The seedy Rap Music - and I like Rap to a point - street performers on mics blaring out the word Mother F'er and b=tch in front of the Bellagio, Planet Hollywood and Balley's, etc.
Talk about an air of fear, children passing, C'mon Vegas!
In the winter, Vegas is the local destination for some of the worst local crowds the neighborhoods can divvy up; we're talking tattoos across the face, wife beater open arm pits at the craps table, nice if you want to feel insecure and unprotected.
Restaurants faced with people who walk out on their bills, leaving the Server's to be responsible and foreigners who pretend they don't know we tip in America. (So you are aware, a Server tips out up to 22% on her/his gross revenue every night. You skip the tip, she/he pays. For sake of argument, say, $300? That's $40-60 from the Server to the house because you were brought up in a cave.)
People chasing you with perfume packets through the malls. Okay, they have to make a living, but when you actually don't walk back the same way because you feel compelled to avoid them, that's just not right.
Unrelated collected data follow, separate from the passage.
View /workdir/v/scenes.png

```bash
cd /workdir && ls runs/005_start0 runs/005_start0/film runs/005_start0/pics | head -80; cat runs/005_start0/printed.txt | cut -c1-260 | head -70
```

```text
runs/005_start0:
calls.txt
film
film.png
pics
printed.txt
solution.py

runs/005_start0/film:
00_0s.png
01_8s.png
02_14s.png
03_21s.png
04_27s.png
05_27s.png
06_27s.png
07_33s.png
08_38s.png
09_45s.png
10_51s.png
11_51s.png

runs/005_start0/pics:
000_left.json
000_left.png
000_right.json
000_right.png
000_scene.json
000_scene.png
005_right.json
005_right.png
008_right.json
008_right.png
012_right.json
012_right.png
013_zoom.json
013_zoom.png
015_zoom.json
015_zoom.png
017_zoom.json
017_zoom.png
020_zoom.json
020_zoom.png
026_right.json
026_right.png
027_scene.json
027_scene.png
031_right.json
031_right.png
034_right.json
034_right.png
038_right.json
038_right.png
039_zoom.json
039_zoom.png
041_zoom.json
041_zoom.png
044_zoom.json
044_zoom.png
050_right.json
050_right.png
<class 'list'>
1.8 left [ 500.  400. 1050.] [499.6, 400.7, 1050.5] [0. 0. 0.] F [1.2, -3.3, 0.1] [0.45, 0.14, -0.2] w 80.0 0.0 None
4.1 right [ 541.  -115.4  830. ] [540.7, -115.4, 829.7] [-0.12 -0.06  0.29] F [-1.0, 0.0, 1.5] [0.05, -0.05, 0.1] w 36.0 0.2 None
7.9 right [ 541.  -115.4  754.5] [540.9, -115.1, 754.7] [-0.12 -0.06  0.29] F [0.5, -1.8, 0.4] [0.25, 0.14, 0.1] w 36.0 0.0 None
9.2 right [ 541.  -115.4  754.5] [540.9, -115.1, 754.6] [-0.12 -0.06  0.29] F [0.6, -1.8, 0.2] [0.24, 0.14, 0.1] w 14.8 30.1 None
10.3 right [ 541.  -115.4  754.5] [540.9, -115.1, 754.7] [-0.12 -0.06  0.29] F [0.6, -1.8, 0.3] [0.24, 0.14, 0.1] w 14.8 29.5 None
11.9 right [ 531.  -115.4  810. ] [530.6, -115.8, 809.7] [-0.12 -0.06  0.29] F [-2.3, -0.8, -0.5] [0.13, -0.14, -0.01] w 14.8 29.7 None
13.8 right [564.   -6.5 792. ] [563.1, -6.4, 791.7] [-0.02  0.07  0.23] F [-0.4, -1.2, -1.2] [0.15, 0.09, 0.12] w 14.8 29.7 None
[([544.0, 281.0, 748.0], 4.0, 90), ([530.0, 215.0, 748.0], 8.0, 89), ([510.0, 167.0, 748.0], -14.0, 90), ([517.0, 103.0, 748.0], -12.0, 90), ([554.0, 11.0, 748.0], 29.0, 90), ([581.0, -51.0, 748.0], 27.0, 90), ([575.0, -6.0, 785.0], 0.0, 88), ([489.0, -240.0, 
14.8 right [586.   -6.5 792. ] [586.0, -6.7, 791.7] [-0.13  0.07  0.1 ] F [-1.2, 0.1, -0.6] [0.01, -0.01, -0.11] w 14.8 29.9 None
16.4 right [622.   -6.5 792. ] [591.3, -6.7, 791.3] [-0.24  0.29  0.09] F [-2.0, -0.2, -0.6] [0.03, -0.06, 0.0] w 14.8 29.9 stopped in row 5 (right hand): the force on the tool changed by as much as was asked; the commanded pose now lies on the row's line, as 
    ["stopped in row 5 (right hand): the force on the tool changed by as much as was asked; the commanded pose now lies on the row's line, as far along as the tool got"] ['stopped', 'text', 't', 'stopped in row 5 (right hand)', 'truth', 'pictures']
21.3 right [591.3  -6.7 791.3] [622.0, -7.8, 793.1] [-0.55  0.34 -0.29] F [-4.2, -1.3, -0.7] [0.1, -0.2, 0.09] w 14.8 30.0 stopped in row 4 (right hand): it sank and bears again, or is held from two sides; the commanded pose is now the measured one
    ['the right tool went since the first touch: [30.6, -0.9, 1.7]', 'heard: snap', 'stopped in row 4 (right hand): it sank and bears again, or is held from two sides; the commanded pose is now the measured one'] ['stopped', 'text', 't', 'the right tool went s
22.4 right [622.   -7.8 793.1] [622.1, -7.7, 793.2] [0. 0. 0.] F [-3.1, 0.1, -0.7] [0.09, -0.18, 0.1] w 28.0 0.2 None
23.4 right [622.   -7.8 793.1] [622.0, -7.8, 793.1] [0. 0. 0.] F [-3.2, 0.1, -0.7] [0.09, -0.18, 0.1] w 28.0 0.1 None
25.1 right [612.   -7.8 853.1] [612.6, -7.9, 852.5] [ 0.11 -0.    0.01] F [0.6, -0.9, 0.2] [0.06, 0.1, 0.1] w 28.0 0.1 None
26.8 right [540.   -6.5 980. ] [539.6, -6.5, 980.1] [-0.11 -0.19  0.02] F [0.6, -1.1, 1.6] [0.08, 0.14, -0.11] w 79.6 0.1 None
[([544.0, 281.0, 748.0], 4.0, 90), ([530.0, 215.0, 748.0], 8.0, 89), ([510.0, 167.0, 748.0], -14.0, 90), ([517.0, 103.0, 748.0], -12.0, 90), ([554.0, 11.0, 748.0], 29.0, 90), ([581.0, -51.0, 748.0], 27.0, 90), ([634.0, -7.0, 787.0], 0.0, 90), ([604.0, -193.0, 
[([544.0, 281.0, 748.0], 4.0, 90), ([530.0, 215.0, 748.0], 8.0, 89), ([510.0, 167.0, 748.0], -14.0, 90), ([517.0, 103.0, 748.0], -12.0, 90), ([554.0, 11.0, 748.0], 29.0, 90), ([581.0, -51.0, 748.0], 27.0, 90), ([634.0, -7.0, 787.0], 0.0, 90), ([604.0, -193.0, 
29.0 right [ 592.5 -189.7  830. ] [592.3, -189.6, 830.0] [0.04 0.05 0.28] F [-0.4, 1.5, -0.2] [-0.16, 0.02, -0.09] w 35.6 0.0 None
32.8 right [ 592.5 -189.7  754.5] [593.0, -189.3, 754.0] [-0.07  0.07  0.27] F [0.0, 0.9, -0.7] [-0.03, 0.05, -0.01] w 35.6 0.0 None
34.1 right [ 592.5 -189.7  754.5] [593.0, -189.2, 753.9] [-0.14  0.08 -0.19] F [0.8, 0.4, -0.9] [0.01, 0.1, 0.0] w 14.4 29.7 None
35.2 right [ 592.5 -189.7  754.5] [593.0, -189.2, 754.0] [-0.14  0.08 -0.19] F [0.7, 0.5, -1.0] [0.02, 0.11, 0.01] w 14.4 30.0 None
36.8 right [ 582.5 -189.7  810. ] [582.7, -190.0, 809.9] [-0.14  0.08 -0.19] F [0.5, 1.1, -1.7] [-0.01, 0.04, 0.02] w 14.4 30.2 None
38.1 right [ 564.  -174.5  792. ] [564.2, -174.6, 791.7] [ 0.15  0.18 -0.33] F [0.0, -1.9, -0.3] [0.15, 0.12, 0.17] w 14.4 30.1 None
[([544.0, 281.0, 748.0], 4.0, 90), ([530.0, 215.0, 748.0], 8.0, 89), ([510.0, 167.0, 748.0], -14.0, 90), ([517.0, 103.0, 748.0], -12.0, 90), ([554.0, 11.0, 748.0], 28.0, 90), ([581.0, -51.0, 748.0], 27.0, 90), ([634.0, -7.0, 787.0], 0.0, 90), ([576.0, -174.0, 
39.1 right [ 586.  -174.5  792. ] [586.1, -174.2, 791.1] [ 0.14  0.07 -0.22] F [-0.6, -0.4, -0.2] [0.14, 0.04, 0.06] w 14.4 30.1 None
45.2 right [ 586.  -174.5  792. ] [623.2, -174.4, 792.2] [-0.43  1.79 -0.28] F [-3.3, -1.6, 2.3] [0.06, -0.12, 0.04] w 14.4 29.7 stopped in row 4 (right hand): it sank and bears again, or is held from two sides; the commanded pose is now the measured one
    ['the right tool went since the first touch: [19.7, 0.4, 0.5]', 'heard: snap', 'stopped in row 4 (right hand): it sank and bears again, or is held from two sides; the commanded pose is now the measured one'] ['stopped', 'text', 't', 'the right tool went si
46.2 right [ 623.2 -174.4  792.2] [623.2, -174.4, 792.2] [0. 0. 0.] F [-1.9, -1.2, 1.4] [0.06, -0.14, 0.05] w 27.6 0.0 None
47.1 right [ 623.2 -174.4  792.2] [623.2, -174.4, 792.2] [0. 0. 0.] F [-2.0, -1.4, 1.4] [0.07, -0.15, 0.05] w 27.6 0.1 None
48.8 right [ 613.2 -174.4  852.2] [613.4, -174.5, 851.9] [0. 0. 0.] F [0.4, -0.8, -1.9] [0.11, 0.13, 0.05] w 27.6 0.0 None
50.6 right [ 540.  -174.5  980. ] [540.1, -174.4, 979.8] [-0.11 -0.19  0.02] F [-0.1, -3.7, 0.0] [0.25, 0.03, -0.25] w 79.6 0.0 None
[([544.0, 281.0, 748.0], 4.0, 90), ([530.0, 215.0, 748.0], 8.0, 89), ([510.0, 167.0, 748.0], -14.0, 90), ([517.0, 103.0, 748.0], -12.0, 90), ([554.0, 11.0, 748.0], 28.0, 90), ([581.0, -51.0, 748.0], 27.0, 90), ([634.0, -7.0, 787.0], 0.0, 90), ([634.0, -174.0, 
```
The three hotels least effected by the grime; Wynn, Venetian/Palazzo need to take the lead. The two gentleman leading these hotels care deeply about the sanctity and safety of Las Vegas. (Their hotels are the safest.) Have a meeting and get to the City Council. Pick up the place. Enact some codes. Build shelters. And, please, some sort of dress code in the casinos... Or, really, like the locals say, bring back the Mafia.
Perhaps, just perhaps, I'm being facetious to make a point. But, the review is all facts.
Vegas has gone from the most protected street - the Strip - in the world to low class and insecure in just 15 years.